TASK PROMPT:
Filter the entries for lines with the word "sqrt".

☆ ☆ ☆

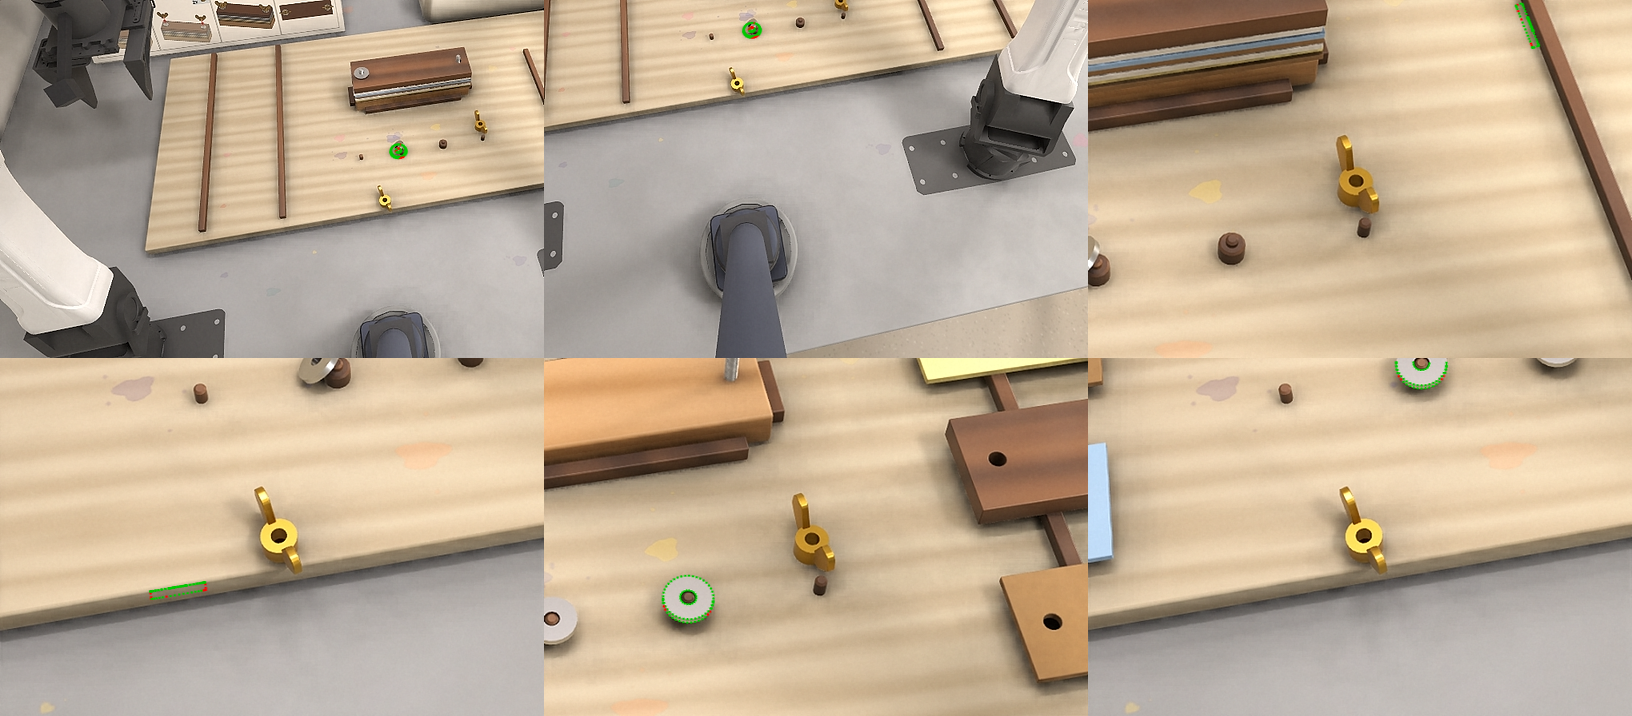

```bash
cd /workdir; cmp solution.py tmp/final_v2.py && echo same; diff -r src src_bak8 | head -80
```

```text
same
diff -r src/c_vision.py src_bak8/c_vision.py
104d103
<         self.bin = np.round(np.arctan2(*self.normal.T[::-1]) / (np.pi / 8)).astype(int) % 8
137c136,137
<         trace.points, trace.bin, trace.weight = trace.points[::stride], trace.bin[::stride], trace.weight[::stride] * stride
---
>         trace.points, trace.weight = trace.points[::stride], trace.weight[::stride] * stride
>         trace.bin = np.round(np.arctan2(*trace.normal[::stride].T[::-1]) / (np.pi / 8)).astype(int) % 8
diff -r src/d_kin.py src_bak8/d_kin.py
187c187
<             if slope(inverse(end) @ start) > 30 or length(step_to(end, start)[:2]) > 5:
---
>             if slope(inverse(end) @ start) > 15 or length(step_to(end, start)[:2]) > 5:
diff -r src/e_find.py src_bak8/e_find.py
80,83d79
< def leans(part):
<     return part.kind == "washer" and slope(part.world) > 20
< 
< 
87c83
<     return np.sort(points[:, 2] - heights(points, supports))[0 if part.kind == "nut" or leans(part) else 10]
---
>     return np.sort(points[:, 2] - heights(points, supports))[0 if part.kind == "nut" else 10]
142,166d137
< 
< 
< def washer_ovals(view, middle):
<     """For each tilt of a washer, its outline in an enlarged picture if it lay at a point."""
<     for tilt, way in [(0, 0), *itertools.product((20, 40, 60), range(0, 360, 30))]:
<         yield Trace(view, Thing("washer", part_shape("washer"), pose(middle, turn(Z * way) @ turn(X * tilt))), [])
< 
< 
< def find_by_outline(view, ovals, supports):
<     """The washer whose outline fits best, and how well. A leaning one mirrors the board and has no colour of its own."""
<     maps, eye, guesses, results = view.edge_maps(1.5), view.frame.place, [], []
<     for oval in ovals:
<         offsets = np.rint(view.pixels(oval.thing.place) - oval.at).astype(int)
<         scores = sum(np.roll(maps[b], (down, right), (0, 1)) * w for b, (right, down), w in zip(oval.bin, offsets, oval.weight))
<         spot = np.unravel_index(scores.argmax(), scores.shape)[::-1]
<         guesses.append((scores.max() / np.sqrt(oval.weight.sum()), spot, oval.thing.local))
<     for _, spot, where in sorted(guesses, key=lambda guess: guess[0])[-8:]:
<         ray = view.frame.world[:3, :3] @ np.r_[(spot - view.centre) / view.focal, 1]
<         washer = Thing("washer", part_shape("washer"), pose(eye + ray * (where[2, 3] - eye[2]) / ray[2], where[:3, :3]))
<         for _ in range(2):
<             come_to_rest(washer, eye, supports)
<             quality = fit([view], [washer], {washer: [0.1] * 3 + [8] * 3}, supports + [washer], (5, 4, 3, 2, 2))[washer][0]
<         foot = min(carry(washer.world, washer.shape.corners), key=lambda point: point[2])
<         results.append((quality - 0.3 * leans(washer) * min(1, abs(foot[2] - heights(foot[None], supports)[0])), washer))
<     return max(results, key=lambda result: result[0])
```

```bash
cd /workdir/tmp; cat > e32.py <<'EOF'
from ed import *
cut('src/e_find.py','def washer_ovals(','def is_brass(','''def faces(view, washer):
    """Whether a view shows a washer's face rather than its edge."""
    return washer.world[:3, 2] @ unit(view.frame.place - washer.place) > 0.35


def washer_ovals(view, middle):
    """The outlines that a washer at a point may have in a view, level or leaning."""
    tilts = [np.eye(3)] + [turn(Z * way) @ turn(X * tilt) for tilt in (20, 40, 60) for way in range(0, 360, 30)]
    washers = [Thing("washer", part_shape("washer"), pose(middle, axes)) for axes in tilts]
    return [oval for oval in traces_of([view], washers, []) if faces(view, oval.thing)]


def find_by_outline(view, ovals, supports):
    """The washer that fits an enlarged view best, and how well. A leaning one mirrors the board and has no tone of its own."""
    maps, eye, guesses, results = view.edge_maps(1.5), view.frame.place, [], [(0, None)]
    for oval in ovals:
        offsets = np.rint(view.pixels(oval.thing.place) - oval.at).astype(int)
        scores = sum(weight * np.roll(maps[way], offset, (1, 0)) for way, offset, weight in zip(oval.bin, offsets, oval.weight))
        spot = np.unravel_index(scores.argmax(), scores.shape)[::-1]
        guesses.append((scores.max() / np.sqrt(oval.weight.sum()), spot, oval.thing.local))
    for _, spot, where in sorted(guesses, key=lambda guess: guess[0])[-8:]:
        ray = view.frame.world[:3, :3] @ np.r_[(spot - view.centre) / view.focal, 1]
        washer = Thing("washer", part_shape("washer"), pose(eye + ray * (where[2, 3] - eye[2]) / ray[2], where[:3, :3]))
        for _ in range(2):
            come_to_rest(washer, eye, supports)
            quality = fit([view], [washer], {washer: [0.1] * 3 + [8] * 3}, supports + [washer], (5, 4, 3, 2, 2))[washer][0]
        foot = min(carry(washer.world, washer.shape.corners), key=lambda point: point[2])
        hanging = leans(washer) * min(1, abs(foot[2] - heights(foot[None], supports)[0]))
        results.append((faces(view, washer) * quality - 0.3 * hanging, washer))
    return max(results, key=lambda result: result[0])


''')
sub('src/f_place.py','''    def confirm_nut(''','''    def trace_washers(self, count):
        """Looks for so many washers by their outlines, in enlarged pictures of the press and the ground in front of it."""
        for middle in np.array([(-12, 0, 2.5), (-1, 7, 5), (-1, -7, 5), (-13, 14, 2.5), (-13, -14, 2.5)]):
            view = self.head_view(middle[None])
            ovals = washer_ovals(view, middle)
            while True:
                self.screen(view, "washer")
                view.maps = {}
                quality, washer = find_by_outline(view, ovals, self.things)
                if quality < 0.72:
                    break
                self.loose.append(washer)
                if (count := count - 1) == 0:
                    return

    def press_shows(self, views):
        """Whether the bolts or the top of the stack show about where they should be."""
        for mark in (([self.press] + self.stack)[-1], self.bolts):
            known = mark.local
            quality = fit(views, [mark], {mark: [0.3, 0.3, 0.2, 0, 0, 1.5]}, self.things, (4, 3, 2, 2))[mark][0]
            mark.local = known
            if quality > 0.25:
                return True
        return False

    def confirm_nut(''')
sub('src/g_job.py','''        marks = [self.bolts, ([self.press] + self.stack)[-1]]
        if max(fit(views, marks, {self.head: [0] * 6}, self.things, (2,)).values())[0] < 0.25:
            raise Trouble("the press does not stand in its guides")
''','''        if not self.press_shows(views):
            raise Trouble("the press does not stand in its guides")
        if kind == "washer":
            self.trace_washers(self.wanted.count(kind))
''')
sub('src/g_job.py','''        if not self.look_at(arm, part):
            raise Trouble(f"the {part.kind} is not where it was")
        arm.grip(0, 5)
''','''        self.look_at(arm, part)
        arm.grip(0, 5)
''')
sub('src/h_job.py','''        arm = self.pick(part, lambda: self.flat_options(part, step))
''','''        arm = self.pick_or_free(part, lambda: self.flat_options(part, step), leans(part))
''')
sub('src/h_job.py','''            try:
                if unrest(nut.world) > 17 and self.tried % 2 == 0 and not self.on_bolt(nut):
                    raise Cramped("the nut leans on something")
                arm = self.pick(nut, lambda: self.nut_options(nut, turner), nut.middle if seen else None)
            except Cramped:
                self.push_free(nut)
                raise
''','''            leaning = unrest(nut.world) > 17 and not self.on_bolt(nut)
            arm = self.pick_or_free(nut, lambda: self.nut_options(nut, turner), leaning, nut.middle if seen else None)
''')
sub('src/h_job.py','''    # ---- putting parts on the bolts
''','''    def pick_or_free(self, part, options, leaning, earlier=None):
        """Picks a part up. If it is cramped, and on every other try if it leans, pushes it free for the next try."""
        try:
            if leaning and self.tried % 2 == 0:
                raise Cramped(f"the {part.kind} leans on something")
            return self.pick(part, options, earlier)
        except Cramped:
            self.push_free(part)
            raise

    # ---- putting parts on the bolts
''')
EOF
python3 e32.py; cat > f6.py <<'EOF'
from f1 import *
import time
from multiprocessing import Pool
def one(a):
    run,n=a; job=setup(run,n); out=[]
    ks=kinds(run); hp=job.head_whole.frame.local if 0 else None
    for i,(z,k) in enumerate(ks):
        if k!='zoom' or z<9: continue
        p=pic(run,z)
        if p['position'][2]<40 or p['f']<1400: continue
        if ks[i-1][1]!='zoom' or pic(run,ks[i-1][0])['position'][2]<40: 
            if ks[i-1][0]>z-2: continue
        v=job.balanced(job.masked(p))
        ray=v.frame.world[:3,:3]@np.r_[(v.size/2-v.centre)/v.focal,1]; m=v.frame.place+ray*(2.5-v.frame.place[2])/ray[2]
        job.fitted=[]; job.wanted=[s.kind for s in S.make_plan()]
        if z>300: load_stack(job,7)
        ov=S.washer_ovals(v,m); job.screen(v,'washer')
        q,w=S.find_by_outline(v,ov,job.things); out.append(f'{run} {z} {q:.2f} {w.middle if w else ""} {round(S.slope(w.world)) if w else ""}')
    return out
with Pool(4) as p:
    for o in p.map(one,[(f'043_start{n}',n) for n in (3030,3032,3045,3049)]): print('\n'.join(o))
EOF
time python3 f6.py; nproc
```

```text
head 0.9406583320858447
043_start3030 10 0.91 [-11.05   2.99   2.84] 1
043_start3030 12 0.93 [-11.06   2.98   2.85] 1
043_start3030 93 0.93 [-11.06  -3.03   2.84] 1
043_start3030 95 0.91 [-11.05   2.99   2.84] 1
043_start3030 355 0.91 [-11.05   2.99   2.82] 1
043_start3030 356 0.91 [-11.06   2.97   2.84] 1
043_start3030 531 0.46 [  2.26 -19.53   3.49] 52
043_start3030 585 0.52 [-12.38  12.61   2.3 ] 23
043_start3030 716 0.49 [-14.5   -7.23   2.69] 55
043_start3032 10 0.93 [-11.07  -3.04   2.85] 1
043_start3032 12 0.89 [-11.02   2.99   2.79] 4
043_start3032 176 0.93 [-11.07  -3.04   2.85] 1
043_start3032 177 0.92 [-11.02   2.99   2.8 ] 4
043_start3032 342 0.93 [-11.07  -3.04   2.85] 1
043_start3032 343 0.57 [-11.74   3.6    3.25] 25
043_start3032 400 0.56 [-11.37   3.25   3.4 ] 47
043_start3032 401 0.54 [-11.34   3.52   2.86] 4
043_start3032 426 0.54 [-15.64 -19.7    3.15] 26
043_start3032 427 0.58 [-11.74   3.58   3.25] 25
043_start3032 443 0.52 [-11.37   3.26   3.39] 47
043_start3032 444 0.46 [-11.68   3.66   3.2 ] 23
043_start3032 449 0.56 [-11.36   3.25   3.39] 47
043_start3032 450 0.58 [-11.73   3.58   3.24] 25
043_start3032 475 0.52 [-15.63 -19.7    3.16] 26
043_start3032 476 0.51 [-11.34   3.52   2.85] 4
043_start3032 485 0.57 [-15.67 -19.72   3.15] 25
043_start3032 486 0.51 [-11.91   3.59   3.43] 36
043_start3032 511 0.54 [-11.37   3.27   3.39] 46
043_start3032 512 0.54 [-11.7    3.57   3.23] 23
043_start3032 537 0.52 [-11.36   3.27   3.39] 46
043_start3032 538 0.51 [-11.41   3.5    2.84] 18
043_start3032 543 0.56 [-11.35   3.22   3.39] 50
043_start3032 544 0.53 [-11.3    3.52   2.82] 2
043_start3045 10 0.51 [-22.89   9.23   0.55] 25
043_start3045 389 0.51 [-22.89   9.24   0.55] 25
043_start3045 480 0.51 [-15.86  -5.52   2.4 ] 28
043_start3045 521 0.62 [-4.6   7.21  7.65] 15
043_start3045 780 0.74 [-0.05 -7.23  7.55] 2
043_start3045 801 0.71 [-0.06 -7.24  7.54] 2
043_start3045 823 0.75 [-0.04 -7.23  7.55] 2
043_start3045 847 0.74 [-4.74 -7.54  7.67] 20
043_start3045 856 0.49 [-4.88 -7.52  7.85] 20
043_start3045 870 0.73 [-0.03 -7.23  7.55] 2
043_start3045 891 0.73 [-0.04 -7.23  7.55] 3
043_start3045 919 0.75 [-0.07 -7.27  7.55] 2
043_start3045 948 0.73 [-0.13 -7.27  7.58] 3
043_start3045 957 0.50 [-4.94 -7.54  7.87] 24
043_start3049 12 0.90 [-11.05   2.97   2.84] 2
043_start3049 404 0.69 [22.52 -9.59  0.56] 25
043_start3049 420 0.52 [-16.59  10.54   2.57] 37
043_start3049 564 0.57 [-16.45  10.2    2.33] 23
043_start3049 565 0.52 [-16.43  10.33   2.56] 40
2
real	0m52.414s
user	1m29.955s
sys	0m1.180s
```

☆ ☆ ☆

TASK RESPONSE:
<         guesses.append((scores.max() / np.sqrt(oval.weight.sum()), spot, oval.thing.local))
        guesses.append((scores.max() / np.sqrt(oval.weight.sum()), spot, oval.thing.local))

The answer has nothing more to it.